One of the effects on a reader of all these names is to increase the credibility and authenticity of Tolkien’s imaginary world. We believe in these people and places a little more strongly with each name they’re given because the names bring with them layers of meaning and hints of backstory. The characters gain depth and complexity not so much from realistic psychological details as from the meanings and history behind their names. (But the multiple names do add a kind of “realism” to the story, as well, because we all have different names at different times in our lives and careers. I was “Tommy” as a child, I’m “Thomas” as a writer, and to my kids I’m “Dad” or “hey, you.”).

As a writer of fantasy I’ve learned many things from Tolkien, and one of the most crucial lessons has been the importance of names. You’ve got to find a good, strong name for a character, a name with resonance and a hint of who they are (or what they might become). But finding that one name isn’t enough. Your characters are going to need other names as the story progresses, names that mark important moments of their adventures, of their passage through life.

Giving characters and places multiple names is a strategy that contemporary editors frown on. They worry that readers may be confused by all the different names. Fortunately for us all, Tolkien’s editors were wiser than that. They must have understood that the real wizardry of the novel was in the beauty and power of its language, and that much of that power was carried in names.


Stories as mirrors


I received a strange and wonderful letter the other day, from two readers in Italy named Alberto and Elisa. They had read the first book in my trilogy, The Shadow of Malabron (in Italian, L’ombra di Malabron) and wanted to let me know what the book had meant to them. It seems that the story of Will and Rowen reflects their own lives in certain coincidental ways. They told me that Alberto shares the same birthday with Will Lightfoot, and that as he grew up Alberto saw “his dreams break into a thousand pieces like mirrors” much in the way that Will’s life seems to have shattered after his mother’s death (the tree hung with shards of mirror becomes a symbol in the book of that event).

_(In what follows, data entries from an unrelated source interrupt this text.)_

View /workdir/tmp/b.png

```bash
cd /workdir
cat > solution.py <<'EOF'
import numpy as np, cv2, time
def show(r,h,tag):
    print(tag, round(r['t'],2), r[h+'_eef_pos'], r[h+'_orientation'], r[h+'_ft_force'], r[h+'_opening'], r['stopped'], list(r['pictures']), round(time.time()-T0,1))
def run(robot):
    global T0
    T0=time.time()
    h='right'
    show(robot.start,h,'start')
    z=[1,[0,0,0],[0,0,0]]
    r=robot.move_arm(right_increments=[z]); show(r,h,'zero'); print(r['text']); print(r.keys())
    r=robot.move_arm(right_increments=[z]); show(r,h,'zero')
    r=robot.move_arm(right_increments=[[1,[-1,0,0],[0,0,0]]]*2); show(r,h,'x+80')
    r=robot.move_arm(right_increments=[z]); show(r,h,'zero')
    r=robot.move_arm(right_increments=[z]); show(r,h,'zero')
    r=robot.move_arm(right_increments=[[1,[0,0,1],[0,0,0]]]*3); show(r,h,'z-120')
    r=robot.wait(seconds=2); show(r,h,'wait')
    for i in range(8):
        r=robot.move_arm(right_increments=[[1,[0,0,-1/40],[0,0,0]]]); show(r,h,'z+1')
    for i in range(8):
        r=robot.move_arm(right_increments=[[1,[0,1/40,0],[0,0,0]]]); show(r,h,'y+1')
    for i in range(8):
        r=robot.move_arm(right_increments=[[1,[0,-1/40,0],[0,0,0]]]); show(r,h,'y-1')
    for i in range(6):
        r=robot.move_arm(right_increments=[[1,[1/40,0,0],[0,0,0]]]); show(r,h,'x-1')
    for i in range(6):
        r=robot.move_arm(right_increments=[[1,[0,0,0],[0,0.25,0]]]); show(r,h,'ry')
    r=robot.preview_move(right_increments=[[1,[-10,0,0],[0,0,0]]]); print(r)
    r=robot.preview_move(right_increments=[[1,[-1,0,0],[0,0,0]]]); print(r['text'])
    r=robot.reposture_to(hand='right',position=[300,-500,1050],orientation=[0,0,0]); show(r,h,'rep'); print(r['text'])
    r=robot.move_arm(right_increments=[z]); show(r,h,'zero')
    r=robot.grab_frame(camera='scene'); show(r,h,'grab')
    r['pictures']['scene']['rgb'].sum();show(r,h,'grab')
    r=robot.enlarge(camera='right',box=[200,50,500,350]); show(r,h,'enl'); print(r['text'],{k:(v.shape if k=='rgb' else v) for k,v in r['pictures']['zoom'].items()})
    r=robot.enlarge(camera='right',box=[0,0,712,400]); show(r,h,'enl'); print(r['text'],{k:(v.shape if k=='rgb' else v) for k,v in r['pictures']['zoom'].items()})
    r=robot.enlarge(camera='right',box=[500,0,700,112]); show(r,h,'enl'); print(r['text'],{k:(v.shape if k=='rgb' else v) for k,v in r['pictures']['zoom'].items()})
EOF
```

Alberto and Elisa met by chance much the same way that Will and Rowen do in the novel, and they even felt that my description of these characters resembles them.

I’ve had similar experiences in the past, in which readers told me that incidents or characters in my books mirror their own lives. After I published my first novel, Icefields, I met a man who had fallen into a crevasse on a glacier, much as my main character, Doctor Byrne, does in the book. And the result of this accident was a profound change in the life of this man. Much as it was for Byrne in the novel. Talking to this man I had the strange feeling that my own fictional character had come to life before me.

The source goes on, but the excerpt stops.